А любимая мерзавка рассмеялась нежно-издевательским смехом, потом замолчала, и после некоторой паузы принялась декламировать МОИМ ГОЛОСОМ, серьезно и вдохновенно:
— В жарких сумерках лета,
В одиночестве дней
Нежность ищет ответа
Половинки своей…
И, украдкой, как чудо,
Проникая в твой дом,
Нежность ищет ответа
В теплом сердце твоем…
— Белочка… — прошептала я, когда она замолчала, — откуда это… что это за стихи? Ты не можешь сочинять такие стихи…
— Так ведь и не я их сочинила! — пожала кукла плечами. — А ты.
— Нет, неправда… Я даже и не думала… Я так не умею… Я никогда не…
— Ах, брось! — Белочка картинно зевнула. — Наверное, все магини Разума, влюбляясь, становятся похожи на обычных женщин, которым сложно разобраться в своих чувствах… Сначала им кажется, что это обычный интерес, потом они начинают отрицать очевидное, потом пугаются, потом смиряются, потом пытаются сближаться с объектом, а потом — по обстоятельствам. У тебя сейчас вторая стадия, переходящая в третью. Впрочем, на всех этих стадиях разум работает на других вибрациях, создавая ту ауру, которая и называется «романтикой», и существует она до тех пор, пока существует влюбленность. Это вибрации созидания — естественно, если личность здорова; если нет — то разрушения. И эти стихи приходят к тебе сами, ночью, они рождаются, когда твой разум погружен в то состояние, когда ему доступны космические потоки, пронизывающие все Мироздание со всеми его мирами. Они — Свыше, как и все хорошие стихи. Я-то их запоминаю, а ты нет…
Некоторое время я снова не могла произнести ни слова. Колыхались на окне занавески, и ночной влажный ветерок нес в комнату дивные запахи, и мне почудились в них такие таинственно-волнующие нотки, что сердце мое сжал какой-то блаженный страх, точно перед прыжком в пропасть.

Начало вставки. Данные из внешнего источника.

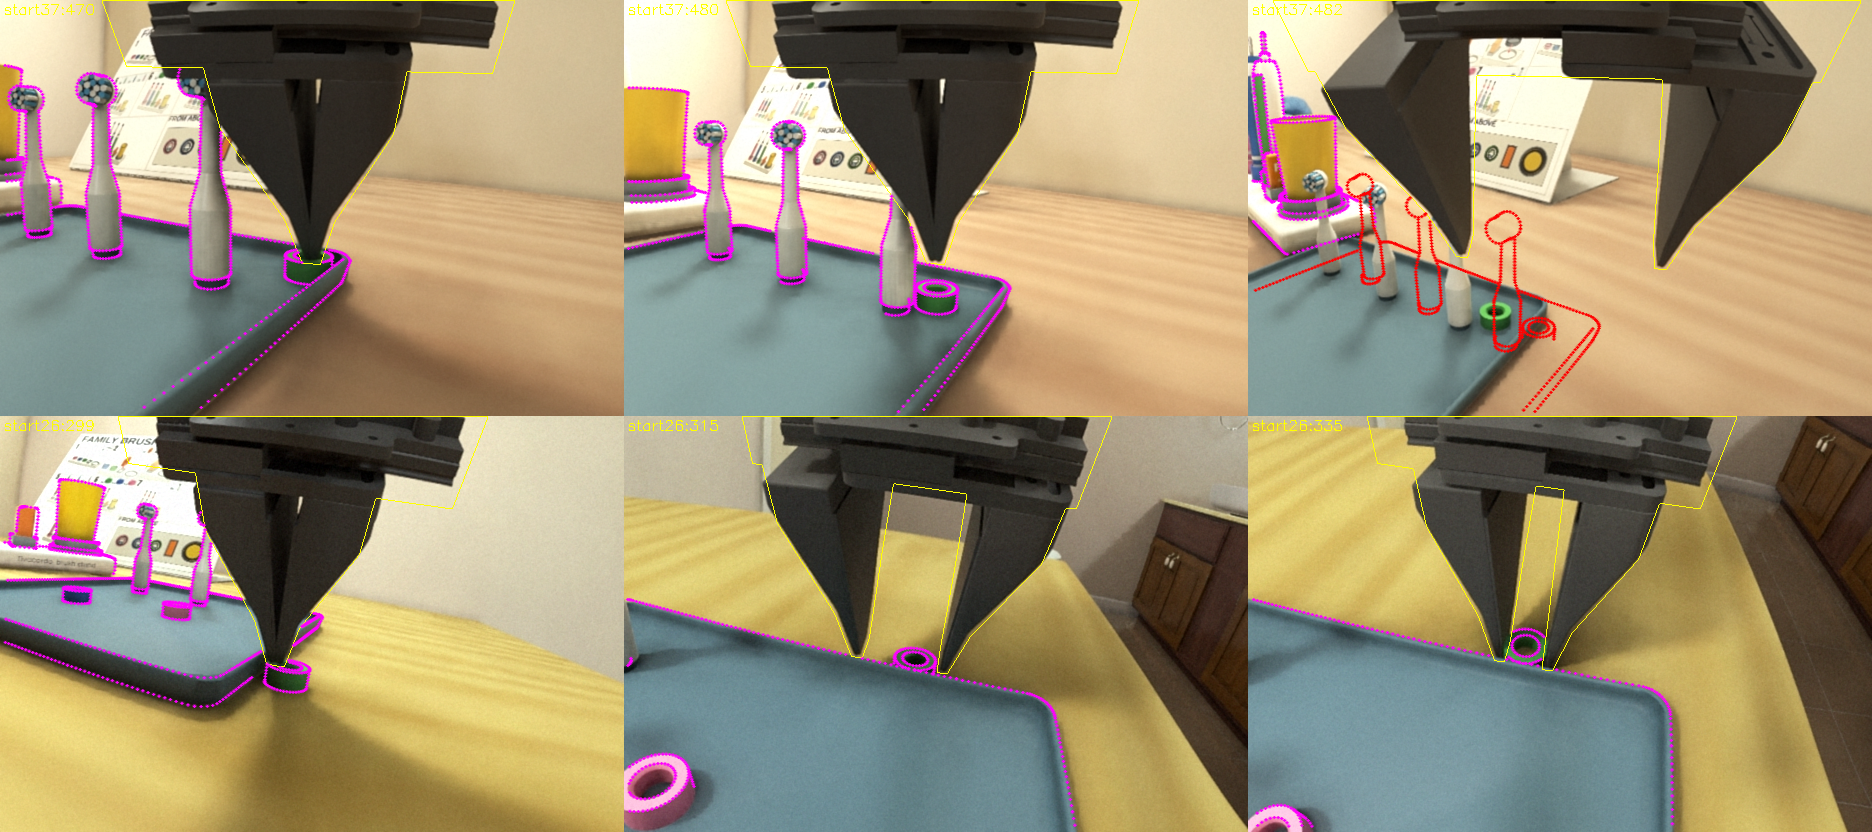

Да, Белочка — это одно из моих Я. Но как легко об этом забыть… И если раньше это Я было дурашливое и проказливое — такое, какой я не могла позволить себе быть — то теперь оно поумнело и повзрослело. И сердце мое колотилось, и все вдруг неуловимо изменилось вокруг, и казалось не таким, как прежде. Как чудно! Влюбилась… В кого?! Ах, ну да… Как глупо… Как странно… Этого не должно было случиться! Он женат! Он вообще не тот, кто мне нужен! Ах, да при чем тут «нужен»… Разве мы всегда влюбляемся в тех, кто «нужен»?
Мысли всполошенной говорливой стаей метались в моей бедной голове, и я сжала виски, словно пытаясь удержать их сумасшедший щебет.
— Ты вот что, — успокаивающим тоном сказала кукла, похлопывая меня по ноге. — Ты ложись спать — утро вечера мудренее. А завтра твои мысли уже будут гораздо стройнее. Но помни: в любви нет ничего постыдного… любовь делает нас лучше — добрее, мудрее, сильнее. Твои же слова — помнишь?* Поэтому не пугайся. Лично от себя добавлю: любовь — это одновременно и приключение, и школа души, которую нельзя прогуливать…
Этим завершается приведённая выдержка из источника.